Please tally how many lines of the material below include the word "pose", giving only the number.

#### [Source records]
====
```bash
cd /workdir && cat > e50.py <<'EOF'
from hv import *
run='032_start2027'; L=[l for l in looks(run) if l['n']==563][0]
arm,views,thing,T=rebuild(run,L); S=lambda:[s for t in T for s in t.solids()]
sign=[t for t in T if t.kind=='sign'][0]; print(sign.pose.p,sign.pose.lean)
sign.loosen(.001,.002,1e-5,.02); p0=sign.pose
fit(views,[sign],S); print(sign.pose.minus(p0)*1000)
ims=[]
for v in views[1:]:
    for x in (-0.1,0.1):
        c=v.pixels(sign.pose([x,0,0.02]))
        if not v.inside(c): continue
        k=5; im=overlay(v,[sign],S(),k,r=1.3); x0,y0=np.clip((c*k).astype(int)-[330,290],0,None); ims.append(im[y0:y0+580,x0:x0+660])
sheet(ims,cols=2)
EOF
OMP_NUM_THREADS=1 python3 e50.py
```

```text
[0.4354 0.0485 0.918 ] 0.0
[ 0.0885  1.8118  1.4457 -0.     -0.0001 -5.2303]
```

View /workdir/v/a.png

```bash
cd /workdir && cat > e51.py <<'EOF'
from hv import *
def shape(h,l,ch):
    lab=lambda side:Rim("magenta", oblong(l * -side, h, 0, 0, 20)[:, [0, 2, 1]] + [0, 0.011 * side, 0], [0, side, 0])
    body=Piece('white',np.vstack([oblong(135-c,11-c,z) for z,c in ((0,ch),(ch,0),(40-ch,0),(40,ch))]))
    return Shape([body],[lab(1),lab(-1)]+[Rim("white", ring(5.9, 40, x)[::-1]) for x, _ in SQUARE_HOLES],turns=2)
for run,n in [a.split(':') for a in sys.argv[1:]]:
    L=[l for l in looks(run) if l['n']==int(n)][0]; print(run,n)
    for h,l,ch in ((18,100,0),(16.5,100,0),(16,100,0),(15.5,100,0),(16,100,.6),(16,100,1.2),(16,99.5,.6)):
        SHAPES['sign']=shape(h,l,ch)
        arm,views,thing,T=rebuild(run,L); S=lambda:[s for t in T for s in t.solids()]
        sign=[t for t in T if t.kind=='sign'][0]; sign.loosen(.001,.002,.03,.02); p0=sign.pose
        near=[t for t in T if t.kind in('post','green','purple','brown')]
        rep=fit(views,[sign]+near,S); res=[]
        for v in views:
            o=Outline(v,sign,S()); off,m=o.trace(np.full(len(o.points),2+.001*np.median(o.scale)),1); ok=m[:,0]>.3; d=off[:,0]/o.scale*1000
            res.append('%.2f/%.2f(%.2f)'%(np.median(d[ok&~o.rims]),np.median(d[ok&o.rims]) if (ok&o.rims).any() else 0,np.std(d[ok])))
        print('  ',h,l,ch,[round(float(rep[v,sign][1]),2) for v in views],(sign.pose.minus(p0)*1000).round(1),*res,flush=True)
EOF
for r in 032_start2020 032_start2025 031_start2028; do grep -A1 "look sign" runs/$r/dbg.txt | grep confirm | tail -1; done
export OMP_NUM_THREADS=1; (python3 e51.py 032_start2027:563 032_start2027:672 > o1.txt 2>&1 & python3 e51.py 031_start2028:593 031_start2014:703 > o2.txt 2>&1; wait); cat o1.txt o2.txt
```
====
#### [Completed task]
6